Generell gehe es im Fellbacher Tafelladen beschaulich und familiär zu. „Wir können eigentlich immer alle auf einmal reinlassen.“ Immer mehr Rentner müssen das Sortiment des Tafelladens nutzen. Aber auch Geflüchtete machen einen großen Anteil der Kundschaft aus. Susanne Tylingo erinnert sich, dass sich der Zustrom aber nur am Anfang richtig bemerkbar gemacht habe. „Im September 2014 hatten wir von einem Tag auf den anderen 140 Kunden mehr zu versorgen. Das war heftig. Mittlerweile hat sich das aber relativiert.“ Oft müsse man den Geflüchteten klarmachen, dass das Sortiment je nach Spendenaufkommen schwanke und nichts bestellt werden könne. „Die denken oft erst mal, wir seien ein Vollsortimenter“, sagt Susanne Tylingo. Weil das Sortiment davon abhängt, was gerade übrig ist und nicht weggeschmissen werden soll, kann es auch mal sein, dass es Eistee oder Popcorn gibt. „Es ist schön, wenn wir mal so ein Schmankerl bieten können“, sagt Susanne Tylingo.

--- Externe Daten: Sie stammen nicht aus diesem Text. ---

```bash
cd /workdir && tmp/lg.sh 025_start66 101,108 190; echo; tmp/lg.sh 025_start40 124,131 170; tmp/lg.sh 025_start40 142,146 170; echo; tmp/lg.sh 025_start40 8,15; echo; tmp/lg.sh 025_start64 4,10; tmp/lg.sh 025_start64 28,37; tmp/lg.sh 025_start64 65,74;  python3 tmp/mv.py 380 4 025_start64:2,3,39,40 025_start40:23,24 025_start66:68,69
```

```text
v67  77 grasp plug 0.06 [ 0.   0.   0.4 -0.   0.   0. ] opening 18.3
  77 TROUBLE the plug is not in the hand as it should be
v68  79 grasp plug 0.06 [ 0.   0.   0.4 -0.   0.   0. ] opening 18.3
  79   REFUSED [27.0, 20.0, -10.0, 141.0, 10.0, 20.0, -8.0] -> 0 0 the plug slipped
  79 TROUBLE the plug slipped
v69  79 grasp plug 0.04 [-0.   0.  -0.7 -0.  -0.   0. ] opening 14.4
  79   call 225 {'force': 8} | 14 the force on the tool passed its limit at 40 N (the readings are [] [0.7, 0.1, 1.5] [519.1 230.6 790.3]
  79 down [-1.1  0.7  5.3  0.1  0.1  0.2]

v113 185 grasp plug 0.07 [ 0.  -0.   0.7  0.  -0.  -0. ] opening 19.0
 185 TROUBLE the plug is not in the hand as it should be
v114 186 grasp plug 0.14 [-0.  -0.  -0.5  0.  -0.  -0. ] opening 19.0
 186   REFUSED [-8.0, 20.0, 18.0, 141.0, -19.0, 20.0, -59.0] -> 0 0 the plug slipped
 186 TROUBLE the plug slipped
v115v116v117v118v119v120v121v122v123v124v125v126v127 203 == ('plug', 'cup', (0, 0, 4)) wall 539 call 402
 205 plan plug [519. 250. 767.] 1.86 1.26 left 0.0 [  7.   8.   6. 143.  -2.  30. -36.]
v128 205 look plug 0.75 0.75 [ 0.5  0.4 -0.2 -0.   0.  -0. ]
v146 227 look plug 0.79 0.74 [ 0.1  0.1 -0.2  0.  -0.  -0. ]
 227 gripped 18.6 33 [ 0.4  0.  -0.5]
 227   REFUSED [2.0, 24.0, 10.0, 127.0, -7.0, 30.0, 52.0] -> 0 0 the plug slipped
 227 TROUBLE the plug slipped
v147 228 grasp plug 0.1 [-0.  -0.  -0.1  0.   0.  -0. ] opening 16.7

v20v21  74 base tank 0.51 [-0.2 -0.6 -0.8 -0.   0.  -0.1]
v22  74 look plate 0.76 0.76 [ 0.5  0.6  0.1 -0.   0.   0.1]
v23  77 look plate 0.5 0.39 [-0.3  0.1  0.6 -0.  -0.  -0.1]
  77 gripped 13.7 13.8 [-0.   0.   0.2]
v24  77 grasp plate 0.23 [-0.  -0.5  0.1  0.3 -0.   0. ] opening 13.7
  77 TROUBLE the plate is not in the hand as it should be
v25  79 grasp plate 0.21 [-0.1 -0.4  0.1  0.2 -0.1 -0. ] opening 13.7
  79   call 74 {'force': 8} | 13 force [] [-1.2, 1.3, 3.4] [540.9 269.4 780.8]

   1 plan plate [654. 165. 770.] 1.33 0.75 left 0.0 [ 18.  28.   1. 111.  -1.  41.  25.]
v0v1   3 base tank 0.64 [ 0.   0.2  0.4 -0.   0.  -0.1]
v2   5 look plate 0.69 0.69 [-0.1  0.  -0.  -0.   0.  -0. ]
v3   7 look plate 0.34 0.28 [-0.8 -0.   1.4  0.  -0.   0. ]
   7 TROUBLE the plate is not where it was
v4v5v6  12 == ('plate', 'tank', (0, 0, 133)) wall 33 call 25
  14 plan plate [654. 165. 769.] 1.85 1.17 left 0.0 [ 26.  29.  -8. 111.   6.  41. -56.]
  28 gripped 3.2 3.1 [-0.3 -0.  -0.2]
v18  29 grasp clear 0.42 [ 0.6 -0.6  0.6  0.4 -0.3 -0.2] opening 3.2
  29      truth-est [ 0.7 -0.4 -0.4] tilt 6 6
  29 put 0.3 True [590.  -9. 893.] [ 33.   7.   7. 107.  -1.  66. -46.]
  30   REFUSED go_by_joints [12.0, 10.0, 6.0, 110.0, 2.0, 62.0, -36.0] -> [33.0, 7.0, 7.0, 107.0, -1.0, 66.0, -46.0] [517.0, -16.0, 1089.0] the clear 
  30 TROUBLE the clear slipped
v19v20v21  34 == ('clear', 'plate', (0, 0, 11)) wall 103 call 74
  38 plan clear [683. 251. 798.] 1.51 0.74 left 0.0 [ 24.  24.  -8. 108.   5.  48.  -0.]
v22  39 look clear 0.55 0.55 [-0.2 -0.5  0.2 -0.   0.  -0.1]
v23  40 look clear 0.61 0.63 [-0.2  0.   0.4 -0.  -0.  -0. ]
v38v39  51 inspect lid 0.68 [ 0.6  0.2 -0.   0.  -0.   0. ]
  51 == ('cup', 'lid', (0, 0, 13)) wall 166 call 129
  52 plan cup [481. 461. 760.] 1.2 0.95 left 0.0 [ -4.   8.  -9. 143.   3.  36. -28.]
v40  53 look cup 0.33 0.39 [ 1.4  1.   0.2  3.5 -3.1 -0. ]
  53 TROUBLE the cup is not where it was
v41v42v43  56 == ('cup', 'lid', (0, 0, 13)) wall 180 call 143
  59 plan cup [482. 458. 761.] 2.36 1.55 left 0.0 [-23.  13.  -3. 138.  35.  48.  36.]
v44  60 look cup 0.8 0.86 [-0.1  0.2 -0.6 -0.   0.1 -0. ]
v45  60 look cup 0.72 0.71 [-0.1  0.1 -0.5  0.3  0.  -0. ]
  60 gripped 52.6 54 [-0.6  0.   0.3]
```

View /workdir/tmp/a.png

Für diejenigen, die Probleme damit hatten, die Waren künftig mit Geflüchteten zu teilen, hatten die Verantwortlichen des Tafelladens gleich die passende Antwort parat. „Wir haben ihnen klargemacht, dass eben diese Geflüchteten die Waren für sie sortieren. Da waren sie schnell ruhig.“ Eine gute Strategie wird auch in Bezug auf die Nachbarschaft gebraucht. Denn einige stören sich daran, einen Tafelladen bei sich zu haben. „Das ist schade, aber die Stadt steht hinter uns.“ Aktuell gebe es Ärger wegen einer eingebauten Lüftungsanlage. „Wir sind hier teils 60 Leute, da muss Luft her. Die Eigentümergemeinschaft hängt sich jetzt daran auf und klagt. Das ist wohl ein Alibi für Vorbehalte“, sagt Suanne Tylingo. Man könne es nicht jedem recht machen.

Der Fellbacher Tafelladen braucht dringend Unterstützung von Ehrenamtlichen

Dabei sind die Tafeln von vielem abhängig. „Wir brauchen Ehrenamtliche, Spender und die Politik. Es gibt viele Ein-Euro-Jobber oder Mitarbeiter, die über soziale Teilhabe da sind. Wenn das wegfällt, stehen wir Ende des Jahres ohne Leute da“, sagt Susanne Tylingo. Vielleicht müsse ein Tag der offenen Tür zeigen, was die Tafeln sind.